With all the other things, if the state can fix them at all, there’s the problem of finding whom to ask, and then a process, delays, bureaucracy, forms to fill, queues to be at the end of, and if you reach the front of the queue they may not have what you need.

Schools are the same; they have to take the kids even if their lives elsewhere are crumbling. And prisons have to take whomever the courts send, so they find space for the mentally ill who, if other parts of the state were working effectively, wouldn’t be there at all.

An issue for politicians, then, and perhaps for the Christian community: the main way to fix the NHS, and schools at the same time, and with a side order of reducing the prison population, is to fix everything upstream that leads to people crowding towards the easily-accessed freebies. And the way to fix national budgets, perhaps, is to shift them towards the slow: stable, warm homes, good nutrition, fitness, and friendship and social support that stops people falling ill (and incidentally keeps them happier and more fruitful) in the first place.

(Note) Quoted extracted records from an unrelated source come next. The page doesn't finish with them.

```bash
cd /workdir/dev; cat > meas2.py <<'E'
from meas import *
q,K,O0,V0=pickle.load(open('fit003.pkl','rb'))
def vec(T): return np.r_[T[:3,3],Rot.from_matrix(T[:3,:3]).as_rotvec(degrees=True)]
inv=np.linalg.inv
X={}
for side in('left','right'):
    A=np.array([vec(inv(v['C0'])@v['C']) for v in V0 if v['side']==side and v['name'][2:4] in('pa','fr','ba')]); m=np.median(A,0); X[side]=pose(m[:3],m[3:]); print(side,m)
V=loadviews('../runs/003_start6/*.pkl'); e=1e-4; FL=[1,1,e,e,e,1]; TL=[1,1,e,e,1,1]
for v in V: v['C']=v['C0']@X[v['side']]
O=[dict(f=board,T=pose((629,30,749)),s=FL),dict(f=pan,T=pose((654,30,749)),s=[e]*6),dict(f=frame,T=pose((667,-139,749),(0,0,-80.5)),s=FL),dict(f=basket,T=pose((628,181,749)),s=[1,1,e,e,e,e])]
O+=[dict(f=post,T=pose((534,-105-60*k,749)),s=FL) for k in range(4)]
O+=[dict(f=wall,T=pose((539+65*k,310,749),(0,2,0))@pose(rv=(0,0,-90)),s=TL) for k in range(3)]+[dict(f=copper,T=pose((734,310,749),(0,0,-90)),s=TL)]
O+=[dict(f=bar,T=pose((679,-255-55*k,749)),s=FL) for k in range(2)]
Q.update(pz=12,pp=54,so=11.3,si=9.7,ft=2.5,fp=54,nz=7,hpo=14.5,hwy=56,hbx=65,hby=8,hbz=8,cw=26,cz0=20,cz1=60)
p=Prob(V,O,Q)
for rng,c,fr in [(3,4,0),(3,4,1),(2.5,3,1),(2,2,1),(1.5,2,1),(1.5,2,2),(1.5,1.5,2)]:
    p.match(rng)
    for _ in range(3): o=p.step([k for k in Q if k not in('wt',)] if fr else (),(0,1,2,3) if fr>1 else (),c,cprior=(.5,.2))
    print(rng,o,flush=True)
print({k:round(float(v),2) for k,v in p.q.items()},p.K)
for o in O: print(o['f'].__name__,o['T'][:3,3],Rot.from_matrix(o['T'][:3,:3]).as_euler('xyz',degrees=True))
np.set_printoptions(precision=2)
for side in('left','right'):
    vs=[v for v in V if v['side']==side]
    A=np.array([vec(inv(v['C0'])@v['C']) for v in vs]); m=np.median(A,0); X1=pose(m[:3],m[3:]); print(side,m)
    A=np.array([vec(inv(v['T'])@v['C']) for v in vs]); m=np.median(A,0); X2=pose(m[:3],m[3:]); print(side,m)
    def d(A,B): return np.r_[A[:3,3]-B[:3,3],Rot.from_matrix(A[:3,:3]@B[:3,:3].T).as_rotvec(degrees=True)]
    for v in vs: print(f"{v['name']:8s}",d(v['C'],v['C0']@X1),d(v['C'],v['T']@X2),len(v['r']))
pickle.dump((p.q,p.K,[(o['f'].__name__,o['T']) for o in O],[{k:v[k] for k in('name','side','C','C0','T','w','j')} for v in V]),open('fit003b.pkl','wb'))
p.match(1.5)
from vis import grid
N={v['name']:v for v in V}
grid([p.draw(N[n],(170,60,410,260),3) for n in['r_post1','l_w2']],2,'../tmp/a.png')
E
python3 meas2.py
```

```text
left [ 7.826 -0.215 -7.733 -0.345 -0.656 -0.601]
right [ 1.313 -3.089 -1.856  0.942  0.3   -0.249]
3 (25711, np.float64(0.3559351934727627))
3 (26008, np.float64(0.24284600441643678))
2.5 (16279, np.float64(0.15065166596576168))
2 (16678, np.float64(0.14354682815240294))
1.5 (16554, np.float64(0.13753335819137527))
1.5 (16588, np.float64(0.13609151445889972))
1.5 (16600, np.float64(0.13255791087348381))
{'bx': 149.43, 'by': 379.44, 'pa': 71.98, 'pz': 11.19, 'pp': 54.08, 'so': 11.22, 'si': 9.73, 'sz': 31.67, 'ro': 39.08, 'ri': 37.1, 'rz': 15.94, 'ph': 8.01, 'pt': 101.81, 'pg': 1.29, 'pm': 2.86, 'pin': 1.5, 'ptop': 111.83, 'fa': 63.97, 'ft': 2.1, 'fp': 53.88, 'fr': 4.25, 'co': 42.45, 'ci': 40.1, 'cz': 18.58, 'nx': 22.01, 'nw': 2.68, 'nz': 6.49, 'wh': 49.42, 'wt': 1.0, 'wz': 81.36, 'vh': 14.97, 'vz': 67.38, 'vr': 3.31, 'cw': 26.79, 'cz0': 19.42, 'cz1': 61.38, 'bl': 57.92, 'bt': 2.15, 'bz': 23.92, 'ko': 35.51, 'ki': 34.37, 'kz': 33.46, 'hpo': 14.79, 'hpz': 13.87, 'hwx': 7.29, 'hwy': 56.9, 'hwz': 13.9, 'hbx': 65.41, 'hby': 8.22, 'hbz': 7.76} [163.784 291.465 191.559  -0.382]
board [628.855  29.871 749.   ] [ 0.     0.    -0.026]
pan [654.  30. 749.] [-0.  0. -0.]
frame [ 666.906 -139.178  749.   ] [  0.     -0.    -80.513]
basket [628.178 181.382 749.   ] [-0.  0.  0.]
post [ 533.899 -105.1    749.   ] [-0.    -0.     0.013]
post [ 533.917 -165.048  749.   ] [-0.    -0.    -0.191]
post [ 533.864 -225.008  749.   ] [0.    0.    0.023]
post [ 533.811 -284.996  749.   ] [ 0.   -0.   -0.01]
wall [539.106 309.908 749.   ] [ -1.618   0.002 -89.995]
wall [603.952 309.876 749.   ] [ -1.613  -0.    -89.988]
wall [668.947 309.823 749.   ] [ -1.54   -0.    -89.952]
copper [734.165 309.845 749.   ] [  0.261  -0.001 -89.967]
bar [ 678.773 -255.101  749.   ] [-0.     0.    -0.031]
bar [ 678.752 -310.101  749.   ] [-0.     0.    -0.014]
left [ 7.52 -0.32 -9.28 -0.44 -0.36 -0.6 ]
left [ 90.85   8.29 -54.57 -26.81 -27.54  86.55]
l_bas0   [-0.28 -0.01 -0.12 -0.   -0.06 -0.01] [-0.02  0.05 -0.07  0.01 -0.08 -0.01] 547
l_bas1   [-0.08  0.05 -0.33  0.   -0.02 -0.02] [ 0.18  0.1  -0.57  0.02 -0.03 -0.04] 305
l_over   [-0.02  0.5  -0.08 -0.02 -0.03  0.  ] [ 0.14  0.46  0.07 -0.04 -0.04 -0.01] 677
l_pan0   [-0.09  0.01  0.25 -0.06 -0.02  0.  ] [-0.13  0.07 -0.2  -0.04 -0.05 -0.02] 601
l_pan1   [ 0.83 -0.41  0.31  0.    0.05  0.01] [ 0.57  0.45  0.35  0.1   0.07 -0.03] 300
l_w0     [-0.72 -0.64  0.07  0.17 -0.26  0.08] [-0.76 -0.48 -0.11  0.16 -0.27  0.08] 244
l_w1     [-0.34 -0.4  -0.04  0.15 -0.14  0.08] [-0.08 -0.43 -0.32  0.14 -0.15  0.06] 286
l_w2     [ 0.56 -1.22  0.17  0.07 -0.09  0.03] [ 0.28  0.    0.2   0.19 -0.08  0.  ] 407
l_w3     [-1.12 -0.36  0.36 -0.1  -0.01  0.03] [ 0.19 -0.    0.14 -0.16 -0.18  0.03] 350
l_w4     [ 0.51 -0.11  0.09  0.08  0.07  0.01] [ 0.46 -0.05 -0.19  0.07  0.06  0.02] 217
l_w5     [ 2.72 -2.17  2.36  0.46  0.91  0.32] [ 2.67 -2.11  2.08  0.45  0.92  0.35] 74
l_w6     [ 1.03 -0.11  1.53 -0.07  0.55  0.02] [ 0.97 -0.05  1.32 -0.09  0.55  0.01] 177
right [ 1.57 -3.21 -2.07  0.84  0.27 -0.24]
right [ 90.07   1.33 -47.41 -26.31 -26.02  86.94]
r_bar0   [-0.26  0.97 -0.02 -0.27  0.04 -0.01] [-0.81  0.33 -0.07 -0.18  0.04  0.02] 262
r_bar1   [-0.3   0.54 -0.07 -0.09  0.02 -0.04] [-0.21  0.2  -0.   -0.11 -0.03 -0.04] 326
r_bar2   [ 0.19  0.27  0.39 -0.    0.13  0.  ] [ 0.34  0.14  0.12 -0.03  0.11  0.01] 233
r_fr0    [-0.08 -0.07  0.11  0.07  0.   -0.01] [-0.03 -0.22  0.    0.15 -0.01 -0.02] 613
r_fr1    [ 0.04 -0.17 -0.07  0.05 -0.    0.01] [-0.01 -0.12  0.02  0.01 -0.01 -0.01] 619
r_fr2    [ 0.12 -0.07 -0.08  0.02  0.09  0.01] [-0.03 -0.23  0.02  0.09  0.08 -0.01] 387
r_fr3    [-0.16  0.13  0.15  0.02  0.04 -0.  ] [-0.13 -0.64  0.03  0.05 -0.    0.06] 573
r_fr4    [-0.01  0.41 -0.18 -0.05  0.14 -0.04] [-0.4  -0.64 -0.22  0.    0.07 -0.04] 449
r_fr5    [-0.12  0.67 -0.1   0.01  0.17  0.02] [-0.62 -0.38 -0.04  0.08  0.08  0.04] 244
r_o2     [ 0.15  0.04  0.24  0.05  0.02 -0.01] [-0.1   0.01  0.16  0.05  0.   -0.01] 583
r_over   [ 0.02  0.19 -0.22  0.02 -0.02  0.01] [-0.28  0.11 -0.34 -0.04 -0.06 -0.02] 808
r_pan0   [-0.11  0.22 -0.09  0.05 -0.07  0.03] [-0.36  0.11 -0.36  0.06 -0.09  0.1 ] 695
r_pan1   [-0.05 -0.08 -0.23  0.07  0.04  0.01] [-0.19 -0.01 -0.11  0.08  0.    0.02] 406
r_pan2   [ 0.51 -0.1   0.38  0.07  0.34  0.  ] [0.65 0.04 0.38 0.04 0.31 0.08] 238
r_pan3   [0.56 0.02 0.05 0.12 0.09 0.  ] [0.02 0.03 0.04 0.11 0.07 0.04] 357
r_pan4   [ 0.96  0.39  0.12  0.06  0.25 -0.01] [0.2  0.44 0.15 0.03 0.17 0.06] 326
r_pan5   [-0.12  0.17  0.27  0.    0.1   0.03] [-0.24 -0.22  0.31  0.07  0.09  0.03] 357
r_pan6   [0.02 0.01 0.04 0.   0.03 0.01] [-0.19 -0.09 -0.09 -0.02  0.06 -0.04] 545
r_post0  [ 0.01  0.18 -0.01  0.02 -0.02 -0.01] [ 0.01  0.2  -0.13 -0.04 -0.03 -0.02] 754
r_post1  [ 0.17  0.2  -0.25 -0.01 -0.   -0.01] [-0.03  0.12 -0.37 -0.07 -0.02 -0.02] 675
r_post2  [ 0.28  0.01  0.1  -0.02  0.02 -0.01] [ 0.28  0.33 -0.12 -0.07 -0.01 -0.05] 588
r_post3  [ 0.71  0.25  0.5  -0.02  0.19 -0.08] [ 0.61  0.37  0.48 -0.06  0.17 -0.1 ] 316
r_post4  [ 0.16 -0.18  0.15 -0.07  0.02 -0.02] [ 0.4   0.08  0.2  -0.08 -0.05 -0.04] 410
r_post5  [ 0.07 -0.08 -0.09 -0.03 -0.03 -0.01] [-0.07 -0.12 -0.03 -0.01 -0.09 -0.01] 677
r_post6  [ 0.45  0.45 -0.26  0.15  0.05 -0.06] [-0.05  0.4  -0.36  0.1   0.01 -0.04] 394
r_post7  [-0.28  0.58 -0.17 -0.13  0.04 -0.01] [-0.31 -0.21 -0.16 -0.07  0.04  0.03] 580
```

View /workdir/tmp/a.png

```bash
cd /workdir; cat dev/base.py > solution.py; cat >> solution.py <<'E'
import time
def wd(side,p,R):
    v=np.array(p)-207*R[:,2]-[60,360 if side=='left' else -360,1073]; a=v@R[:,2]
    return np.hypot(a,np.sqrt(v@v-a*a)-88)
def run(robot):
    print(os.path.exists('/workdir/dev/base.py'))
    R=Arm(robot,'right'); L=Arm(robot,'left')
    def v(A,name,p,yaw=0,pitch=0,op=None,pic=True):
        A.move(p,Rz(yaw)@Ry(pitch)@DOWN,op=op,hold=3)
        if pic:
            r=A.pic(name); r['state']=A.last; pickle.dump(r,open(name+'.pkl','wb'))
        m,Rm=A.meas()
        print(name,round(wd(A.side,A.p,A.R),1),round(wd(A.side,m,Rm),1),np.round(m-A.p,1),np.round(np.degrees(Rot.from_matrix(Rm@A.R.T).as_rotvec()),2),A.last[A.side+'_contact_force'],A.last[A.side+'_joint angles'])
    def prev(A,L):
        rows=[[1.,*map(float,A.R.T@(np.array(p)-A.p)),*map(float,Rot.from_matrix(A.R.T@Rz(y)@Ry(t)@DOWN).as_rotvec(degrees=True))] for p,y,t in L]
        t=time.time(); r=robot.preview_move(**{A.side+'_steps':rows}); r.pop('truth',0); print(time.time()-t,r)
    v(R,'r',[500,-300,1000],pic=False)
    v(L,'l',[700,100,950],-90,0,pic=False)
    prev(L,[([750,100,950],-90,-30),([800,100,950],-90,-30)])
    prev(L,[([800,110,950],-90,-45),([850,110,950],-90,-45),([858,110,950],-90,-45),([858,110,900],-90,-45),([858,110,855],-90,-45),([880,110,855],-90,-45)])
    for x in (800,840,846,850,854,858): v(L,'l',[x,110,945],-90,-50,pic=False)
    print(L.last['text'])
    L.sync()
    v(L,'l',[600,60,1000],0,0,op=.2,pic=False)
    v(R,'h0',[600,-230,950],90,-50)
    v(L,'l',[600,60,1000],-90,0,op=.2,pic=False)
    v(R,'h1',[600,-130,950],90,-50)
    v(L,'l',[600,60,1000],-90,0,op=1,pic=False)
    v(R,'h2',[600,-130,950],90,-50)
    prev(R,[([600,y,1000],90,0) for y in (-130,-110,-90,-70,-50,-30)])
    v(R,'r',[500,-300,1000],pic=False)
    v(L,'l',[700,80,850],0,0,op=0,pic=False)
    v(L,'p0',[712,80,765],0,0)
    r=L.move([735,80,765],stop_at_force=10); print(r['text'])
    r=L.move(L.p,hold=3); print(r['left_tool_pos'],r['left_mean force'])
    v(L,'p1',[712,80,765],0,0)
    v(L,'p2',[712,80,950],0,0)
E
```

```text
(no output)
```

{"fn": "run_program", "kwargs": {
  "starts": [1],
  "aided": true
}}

Much easier, of course, said than done, not least because it is long-term and even if done well only addresses part of the ‘problem’ of the NHS. (Another part of its ‘problem’ is the Health Service’s ability to keep many of us alive, which requires a lot of maintenance, rather than dead, which doesn’t. The NHS’s successes poisons its own well.)

This affects healing in the Christian context too. A lot of the best healing ministry is, or perhaps should be, not healing at all but pre-healing: the network of love, the care, the personal disciplines, the pursuit of joy and vocation and indeed the pursuit of God himself, which save us from being ill. Real healing restores these; but really real healing prevents us from becoming sick in the first place, at least sometimes.

Of course all this is simplistic, obvious, easy to point out, hard to do, and is anyway only a temporary fix. The Second Law of Thermodynamics is coming for us. We will disassemble soon. The only permanent solution is the Christian hope. But I’m reminded how much healing should have a wide focus –the whole person in a loving network–not a narrow one — such as increasing the anti-depressant dose.